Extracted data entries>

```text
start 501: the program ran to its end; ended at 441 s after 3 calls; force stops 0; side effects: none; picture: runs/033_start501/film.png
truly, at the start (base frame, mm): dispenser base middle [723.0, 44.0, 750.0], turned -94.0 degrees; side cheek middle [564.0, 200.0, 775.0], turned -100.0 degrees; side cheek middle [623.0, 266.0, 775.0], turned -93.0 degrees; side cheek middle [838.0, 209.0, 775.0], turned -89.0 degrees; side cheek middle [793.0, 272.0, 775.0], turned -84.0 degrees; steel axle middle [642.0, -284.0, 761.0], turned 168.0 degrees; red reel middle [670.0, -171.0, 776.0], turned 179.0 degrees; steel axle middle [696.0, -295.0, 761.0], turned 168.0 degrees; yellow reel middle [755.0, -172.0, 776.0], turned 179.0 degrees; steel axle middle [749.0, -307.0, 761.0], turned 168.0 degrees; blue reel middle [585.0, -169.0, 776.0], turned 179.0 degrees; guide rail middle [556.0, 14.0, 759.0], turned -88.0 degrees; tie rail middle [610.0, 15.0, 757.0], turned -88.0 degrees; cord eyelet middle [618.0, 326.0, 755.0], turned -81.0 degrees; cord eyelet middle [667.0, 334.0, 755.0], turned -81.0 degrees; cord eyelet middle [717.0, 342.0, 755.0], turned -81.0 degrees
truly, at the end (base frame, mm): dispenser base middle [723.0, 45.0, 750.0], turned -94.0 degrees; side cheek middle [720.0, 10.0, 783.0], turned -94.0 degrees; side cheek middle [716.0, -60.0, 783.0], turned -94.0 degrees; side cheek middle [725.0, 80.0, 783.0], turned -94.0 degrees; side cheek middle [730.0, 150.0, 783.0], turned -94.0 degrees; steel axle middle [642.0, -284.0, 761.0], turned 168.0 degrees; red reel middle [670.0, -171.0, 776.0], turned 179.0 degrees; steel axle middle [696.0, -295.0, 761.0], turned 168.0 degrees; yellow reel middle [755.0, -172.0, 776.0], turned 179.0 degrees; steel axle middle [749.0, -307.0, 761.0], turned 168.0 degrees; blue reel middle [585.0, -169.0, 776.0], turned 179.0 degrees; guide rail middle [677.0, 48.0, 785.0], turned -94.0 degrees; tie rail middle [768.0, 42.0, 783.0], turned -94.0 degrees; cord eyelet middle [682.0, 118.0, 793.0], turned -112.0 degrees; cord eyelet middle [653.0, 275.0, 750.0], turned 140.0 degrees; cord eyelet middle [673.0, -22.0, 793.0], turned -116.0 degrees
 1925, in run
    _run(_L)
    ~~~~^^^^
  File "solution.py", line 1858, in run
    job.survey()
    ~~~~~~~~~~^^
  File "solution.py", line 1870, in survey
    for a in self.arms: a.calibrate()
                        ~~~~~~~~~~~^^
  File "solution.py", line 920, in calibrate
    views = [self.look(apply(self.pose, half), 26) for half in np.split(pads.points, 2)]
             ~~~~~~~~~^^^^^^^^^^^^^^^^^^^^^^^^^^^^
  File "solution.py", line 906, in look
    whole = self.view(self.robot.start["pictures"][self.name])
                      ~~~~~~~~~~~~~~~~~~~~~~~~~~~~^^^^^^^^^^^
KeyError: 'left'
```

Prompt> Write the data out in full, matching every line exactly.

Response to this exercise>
```text
start 501: the program ran to its end; ended at 441 s after 3 calls; force stops 0; side effects: none; picture: runs/033_start501/film.png
truly, at the start (base frame, mm): dispenser base middle [723.0, 44.0, 750.0], turned -94.0 degrees; side cheek middle [564.0, 200.0, 775.0], turned -100.0 degrees; side cheek middle [623.0, 266.0, 775.0], turned -93.0 degrees; side cheek middle [838.0, 209.0, 775.0], turned -89.0 degrees; side cheek middle [793.0, 272.0, 775.0], turned -84.0 degrees; steel axle middle [642.0, -284.0, 761.0], turned 168.0 degrees; red reel middle [670.0, -171.0, 776.0], turned 179.0 degrees; steel axle middle [696.0, -295.0, 761.0], turned 168.0 degrees; yellow reel middle [755.0, -172.0, 776.0], turned 179.0 degrees; steel axle middle [749.0, -307.0, 761.0], turned 168.0 degrees; blue reel middle [585.0, -169.0, 776.0], turned 179.0 degrees; guide rail middle [556.0, 14.0, 759.0], turned -88.0 degrees; tie rail middle [610.0, 15.0, 757.0], turned -88.0 degrees; cord eyelet middle [618.0, 326.0, 755.0], turned -81.0 degrees; cord eyelet middle [667.0, 334.0, 755.0], turned -81.0 degrees; cord eyelet middle [717.0, 342.0, 755.0], turned -81.0 degrees
truly, at the end (base frame, mm): dispenser base middle [723.0, 45.0, 750.0], turned -94.0 degrees; side cheek middle [720.0, 10.0, 783.0], turned -94.0 degrees; side cheek middle [716.0, -60.0, 783.0], turned -94.0 degrees; side cheek middle [725.0, 80.0, 783.0], turned -94.0 degrees; side cheek middle [730.0, 150.0, 783.0], turned -94.0 degrees; steel axle middle [642.0, -284.0, 761.0], turned 168.0 degrees; red reel middle [670.0, -171.0, 776.0], turned 179.0 degrees; steel axle middle [696.0, -295.0, 761.0], turned 168.0 degrees; yellow reel middle [755.0, -172.0, 776.0], turned 179.0 degrees; steel axle middle [749.0, -307.0, 761.0], turned 168.0 degrees; blue reel middle [585.0, -169.0, 776.0], turned 179.0 degrees; guide rail middle [677.0, 48.0, 785.0], turned -94.0 degrees; tie rail middle [768.0, 42.0, 783.0], turned -94.0 degrees; cord eyelet middle [682.0, 118.0, 793.0], turned -112.0 degrees; cord eyelet middle [653.0, 275.0, 750.0], turned 140.0 degrees; cord eyelet middle [673.0, -22.0, 793.0], turned -116.0 degrees
 1925, in run
    _run(_L)
    ~~~~^^^^
  File "solution.py", line 1858, in run
    job.survey()
    ~~~~~~~~~~^^
  File "solution.py", line 1870, in survey
    for a in self.arms: a.calibrate()
                        ~~~~~~~~~~~^^
  File "solution.py", line 920, in calibrate
    views = [self.look(apply(self.pose, half), 26) for half in np.split(pads.points, 2)]
             ~~~~~~~~~^^^^^^^^^^^^^^^^^^^^^^^^^^^^
  File "solution.py", line 906, in look
    whole = self.view(self.robot.start["pictures"][self.name])
                      ~~~~~~~~~~~~~~~~~~~~~~~~~~~~^^^^^^^^^^^
KeyError: 'left'
```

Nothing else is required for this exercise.